I will have to differ in some respects from what Fr. Dietzen has offered.

The development of the communion or altar rail seems to be more complicated than that.

If probably developed from chancel screens which would screen the view of the sanctuary and also the wall dividing the choir area in basilicas from the rest of the nave.   These barriers go back to the earliest times of the Church.  They were intended to separate the space of the clergy from that of the laity, to mark better the place of the most holy part of the action and, as a practical issue, probably help to to keep critters (not just the congregation) from wandering into the sanctuary at the wrong time.

For example, in 5th c. N. Africa St. Augustine speaks in a sermon about a railing or barrier in a church in Carthage.  Read s. 359B. Perhaps I should do a PODCAzT on that.  It is a real kick to get a snapshot of a day in ancient Carthage.  The 5th c. historian Theodoret in his Ecclesiastical History describes how St. Ambrose forbade the Emperor Theodosius form entering the sanctuary past the rail. 
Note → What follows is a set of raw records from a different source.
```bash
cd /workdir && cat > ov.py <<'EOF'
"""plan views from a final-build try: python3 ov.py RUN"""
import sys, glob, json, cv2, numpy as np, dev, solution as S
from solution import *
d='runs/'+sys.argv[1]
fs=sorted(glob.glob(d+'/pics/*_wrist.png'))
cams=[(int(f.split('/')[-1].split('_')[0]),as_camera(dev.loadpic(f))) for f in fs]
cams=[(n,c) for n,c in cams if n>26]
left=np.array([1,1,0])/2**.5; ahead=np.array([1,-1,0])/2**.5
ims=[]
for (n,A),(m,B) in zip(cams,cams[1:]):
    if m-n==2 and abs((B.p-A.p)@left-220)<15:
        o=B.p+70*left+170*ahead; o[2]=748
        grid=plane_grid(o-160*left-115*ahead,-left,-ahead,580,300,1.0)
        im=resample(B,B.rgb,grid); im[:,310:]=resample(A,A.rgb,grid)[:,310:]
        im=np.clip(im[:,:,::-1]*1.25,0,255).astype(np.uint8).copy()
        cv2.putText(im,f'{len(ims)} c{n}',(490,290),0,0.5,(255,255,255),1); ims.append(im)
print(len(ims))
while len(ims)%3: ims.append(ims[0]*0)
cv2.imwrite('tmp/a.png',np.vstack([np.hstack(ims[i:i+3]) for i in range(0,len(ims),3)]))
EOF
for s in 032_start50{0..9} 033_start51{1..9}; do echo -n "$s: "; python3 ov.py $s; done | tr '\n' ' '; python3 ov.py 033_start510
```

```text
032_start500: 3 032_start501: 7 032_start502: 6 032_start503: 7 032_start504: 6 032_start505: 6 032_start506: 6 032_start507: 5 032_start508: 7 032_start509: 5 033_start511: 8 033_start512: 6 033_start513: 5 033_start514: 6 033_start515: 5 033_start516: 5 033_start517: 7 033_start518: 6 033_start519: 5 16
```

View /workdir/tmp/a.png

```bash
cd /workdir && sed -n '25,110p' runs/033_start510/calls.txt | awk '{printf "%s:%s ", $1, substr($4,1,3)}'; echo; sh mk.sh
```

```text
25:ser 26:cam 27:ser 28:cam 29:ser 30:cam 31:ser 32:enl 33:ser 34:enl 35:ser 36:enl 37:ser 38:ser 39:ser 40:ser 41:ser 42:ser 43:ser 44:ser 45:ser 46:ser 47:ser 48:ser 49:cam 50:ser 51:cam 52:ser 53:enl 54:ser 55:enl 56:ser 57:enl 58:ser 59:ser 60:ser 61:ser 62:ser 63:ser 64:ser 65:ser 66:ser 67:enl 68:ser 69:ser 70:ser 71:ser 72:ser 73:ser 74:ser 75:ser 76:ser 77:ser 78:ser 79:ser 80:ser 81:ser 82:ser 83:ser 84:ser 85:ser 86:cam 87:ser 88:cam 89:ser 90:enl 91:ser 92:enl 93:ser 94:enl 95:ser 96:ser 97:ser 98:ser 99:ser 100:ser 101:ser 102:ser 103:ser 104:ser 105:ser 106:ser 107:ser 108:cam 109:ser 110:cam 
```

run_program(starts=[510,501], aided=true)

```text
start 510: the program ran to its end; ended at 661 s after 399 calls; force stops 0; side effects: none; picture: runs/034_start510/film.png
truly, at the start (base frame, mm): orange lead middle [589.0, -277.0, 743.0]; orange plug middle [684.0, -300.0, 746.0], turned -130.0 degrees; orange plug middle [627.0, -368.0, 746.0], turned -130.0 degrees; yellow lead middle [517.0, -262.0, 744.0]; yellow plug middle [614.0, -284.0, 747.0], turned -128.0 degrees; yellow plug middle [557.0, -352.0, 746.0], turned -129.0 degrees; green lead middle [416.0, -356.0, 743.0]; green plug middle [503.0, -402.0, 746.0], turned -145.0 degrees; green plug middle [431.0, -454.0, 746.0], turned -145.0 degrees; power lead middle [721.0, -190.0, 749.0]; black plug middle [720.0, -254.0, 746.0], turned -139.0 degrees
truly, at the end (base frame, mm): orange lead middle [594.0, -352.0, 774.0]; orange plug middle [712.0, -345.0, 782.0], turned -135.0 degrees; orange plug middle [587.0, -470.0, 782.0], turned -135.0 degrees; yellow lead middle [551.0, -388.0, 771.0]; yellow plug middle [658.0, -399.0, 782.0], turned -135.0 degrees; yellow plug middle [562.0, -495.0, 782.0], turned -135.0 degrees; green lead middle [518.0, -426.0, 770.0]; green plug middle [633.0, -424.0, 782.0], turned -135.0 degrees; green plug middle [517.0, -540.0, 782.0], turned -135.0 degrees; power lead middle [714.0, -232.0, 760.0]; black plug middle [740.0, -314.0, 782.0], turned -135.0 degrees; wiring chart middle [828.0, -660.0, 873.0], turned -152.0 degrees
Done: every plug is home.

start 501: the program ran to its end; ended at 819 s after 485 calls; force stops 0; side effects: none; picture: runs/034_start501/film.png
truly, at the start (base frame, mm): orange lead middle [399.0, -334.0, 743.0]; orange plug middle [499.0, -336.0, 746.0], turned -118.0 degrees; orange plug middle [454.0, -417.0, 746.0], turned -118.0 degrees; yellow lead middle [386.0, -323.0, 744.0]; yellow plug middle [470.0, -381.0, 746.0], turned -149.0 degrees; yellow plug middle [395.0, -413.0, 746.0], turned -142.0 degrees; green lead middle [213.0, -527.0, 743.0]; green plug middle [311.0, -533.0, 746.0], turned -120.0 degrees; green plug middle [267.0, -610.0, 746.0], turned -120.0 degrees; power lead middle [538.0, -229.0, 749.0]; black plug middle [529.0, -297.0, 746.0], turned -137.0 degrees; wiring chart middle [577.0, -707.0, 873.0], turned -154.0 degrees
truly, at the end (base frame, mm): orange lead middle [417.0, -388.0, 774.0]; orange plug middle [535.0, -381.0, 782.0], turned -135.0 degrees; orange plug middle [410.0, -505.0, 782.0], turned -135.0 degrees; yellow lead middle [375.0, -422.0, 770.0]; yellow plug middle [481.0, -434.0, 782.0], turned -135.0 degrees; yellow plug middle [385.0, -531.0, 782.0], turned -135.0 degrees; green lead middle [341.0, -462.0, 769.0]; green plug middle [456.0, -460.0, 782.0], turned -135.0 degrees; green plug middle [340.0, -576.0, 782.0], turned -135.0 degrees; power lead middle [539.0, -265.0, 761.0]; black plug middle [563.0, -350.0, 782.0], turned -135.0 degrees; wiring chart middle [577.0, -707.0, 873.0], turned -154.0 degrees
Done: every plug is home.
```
The barrier which fittingly – and with deep symbolic meaning – separates the sanctuary (the place of the priests and of sacrifice) and the nave (the place of the congregation) would come together under the weight of that greater understanding of the nature of the Eucharist which lead to more careful and reverent reception of Holy Communion.  It is both practical and symbolic.

The altar or communion rail was not merely to facilitate the reception of Holy Communion to keeling communicants (which is a practice devoutly to be wished and, please God, will return), but it has the symbolic meaning.  I think most if not all people who are against altar rails, if they are not just ignorant, are really just no very clear about the different roles of clergy and laity in the liturgical action.

I am not sure if there was ever a decree of, for example, the Sacred Congregation for Rites which required in churches the construction of altar rails.  That said, it strikes me as significant that virtually ever Roman Catholic church built everywhere for centuries had altar rails.  Is that by coincidence and custom merely or was their also legislation?

Given the fact that Communion on the tongue of a kneeling communicant is returning to greater prevalence – and I think will become more and more prevalent, it strikes me as highly imprudent and divisive to remove existing altar rails.  If I heard that a priest intended to remove an existing rail these days, I would want to know more – as a start  -about what he thinks of Pope Benedict.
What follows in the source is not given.